Killing us with Sweetness: Understanding the Role of Protein Glycosylation in Bacteria-related Sepsis

nicholas scottBy Nichollas Scott, CBR alumnus

Dr Nichollas Scott was a postdoctoral fellow at the lab of Dr. Leonard Foster (2012-2015), and has recently returned to Australia to begin a senior postdoctoral fellow position at the University of Melbourne. Nichollas is a fellow with the National Medical Council Australia CJ Martin and Michael Smith, specializing in the application of proteomic tools to study protein modifications and interactions. Through the support of a CBR Transition Grant, Nichollas began an independent research program on bacterial glycosylation, aiming to investigate its potential as a drug target.

Acinetobacter baumannii is an emerging opportunistic pathogen of significant concern to health care institutions worldwide. Since the 1970s, drug resistance and the ability of this pathogen to survive in harsh environments has led to an increased frequency of high-risk outbreaks in burn and intensive care hospital units. Within these settings, A. baumannii infections cause ventilator-associated pneumonia and wound infections, leading to life-threatening bacteremia/sepsis, especially in immunocompromised populations. Therefore, understanding the mechanisms by which A. baumannii resist the host’s immunological response could go a long way towards preventing further outbreaks in the hospital setting.

A. baumannii – helium ion microscopy. Image from: miphidic.wordpress.com

The survival of A. baumannii within the host’s blood is largely mediated by the generation of different polysaccharides, which coat the bacterial surface and create a dense protective capsule. These capsule structures confer A. baumannii with resistance to complement-mediated killing, allowing replication within the bloodstream and long-term survival on abiotic surfaces. Although in many bacteria, the carbohydrates are exclusively used for capsule generation, within A. baumannii, the capsule monomer can also be conjugated to protein substrates in a process known as protein glycosylation.

Through collaborations between the Foster lab at the CBR and the Feldman lab at the University of Alberta, we were able to characterize the biosynthetic pathways involved in protein glycosylation in A. baumannii bacteria1,2. These pathways are highly conserved and essential for biofilm formation and virulence1,3,4. Our findings demonstrated that a functional glycosylation system is required for virulence in A. baumannii bacteria.

However, the specific role of protein glycosylation in A. baumannii is still unknown, as there is no known mechanism currently linking glycosylations to pathogenesis.
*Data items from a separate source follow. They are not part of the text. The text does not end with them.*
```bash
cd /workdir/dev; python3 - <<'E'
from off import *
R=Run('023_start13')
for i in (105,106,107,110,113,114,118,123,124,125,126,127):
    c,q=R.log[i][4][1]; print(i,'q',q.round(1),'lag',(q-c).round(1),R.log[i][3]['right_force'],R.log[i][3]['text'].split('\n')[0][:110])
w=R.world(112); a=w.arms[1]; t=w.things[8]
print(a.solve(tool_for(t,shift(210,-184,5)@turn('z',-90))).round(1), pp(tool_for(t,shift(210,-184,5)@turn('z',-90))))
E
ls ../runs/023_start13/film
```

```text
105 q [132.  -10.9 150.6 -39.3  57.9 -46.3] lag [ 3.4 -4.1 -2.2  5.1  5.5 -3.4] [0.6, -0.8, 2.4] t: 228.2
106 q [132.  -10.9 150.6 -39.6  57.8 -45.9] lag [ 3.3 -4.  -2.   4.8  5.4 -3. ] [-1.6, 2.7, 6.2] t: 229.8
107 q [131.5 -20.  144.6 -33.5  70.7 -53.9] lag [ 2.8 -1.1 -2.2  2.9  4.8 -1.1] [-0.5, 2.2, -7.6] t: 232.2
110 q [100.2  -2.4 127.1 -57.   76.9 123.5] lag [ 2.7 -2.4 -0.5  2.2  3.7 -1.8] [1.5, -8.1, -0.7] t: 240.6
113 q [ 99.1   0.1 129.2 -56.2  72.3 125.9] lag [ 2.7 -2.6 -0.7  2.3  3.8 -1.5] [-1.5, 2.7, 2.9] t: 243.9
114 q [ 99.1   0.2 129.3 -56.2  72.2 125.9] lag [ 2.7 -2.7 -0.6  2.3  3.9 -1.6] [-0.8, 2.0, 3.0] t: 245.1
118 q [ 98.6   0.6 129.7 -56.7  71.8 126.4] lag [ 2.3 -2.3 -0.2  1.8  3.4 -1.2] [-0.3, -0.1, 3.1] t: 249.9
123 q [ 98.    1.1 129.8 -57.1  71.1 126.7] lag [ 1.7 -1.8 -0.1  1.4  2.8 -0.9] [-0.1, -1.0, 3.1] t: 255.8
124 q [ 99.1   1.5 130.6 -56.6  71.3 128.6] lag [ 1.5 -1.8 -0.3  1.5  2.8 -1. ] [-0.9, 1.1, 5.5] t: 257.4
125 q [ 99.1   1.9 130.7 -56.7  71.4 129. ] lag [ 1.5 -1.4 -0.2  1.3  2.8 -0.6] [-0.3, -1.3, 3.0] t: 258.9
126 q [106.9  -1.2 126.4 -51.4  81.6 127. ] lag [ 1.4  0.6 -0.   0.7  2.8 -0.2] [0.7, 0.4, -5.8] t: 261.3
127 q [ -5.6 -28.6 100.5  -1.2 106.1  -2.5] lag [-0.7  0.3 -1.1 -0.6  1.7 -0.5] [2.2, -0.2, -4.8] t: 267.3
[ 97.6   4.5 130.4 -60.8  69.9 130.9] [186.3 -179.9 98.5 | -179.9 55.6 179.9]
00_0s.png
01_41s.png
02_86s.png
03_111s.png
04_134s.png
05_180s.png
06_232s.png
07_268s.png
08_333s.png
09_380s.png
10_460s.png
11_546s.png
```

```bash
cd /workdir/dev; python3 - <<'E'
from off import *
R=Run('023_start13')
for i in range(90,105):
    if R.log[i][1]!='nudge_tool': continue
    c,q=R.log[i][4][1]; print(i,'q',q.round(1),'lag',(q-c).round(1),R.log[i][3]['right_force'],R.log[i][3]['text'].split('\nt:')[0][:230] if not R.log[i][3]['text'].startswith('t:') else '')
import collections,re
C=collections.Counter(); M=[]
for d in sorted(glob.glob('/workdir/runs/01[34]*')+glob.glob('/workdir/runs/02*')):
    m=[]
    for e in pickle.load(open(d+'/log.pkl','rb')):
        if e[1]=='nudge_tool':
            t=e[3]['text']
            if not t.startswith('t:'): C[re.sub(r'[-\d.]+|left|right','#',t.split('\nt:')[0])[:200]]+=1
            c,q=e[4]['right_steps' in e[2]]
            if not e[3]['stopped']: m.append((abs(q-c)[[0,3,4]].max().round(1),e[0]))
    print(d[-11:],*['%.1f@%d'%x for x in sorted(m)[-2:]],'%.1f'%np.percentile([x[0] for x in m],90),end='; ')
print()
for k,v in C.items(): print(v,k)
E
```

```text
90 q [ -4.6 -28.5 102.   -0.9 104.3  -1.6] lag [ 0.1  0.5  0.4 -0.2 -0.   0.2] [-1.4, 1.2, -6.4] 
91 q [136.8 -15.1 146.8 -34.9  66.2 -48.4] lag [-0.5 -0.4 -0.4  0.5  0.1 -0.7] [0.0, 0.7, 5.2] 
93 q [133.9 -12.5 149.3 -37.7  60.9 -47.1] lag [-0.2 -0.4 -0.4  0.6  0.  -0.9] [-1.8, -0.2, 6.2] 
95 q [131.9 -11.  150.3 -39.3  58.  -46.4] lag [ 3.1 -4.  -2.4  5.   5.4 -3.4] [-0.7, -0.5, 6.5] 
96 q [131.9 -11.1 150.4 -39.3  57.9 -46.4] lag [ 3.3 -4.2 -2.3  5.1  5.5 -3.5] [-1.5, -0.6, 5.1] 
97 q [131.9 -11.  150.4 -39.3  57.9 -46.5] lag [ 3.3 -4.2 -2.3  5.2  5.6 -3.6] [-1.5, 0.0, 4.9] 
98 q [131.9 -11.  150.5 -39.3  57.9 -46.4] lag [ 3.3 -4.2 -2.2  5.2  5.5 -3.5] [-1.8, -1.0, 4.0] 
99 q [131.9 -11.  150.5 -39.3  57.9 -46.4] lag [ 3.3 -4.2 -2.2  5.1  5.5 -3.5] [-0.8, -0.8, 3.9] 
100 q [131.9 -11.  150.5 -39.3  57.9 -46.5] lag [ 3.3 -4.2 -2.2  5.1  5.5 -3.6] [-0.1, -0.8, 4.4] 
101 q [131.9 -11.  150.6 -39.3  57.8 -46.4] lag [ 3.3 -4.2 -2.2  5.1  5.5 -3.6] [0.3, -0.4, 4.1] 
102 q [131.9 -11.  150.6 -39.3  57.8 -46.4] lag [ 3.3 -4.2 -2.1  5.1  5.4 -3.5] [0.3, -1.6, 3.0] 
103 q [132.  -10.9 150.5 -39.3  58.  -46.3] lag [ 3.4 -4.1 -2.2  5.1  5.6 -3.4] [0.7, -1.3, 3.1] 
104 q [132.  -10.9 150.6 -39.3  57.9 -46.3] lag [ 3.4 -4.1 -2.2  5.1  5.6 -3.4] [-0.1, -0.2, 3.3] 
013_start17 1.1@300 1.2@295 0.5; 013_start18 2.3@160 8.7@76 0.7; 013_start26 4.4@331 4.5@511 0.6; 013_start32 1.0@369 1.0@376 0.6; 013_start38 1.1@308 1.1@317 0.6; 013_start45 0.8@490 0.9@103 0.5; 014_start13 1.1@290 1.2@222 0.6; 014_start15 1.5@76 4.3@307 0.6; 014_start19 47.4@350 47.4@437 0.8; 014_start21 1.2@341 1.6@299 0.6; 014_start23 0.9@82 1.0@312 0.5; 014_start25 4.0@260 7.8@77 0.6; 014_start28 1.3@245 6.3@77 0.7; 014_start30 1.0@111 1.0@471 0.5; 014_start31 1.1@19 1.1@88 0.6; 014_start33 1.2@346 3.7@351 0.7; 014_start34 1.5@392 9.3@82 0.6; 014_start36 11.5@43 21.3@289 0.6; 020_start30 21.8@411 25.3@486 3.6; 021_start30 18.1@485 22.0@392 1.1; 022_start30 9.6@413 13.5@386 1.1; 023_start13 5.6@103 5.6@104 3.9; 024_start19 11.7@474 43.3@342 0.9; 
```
The CBR Transition Grant provided me with a unique opportunity to collect some of the initial data needed to begin an independent research project. In my new position at the University of Melbourne, I am continuing my work on the role of protein glycosylation in bacterial pathogens. I have further expanded these projects to investigate the recently identified glycosylation systems of Burkholderia cenocepacia bacteria and the glycosyltransferase toxin utilized by multiple pathogens. The ability to obtain these initial data and take the first step towards establishing my independent research program would not have been possible without the aid of the CBR transition grant.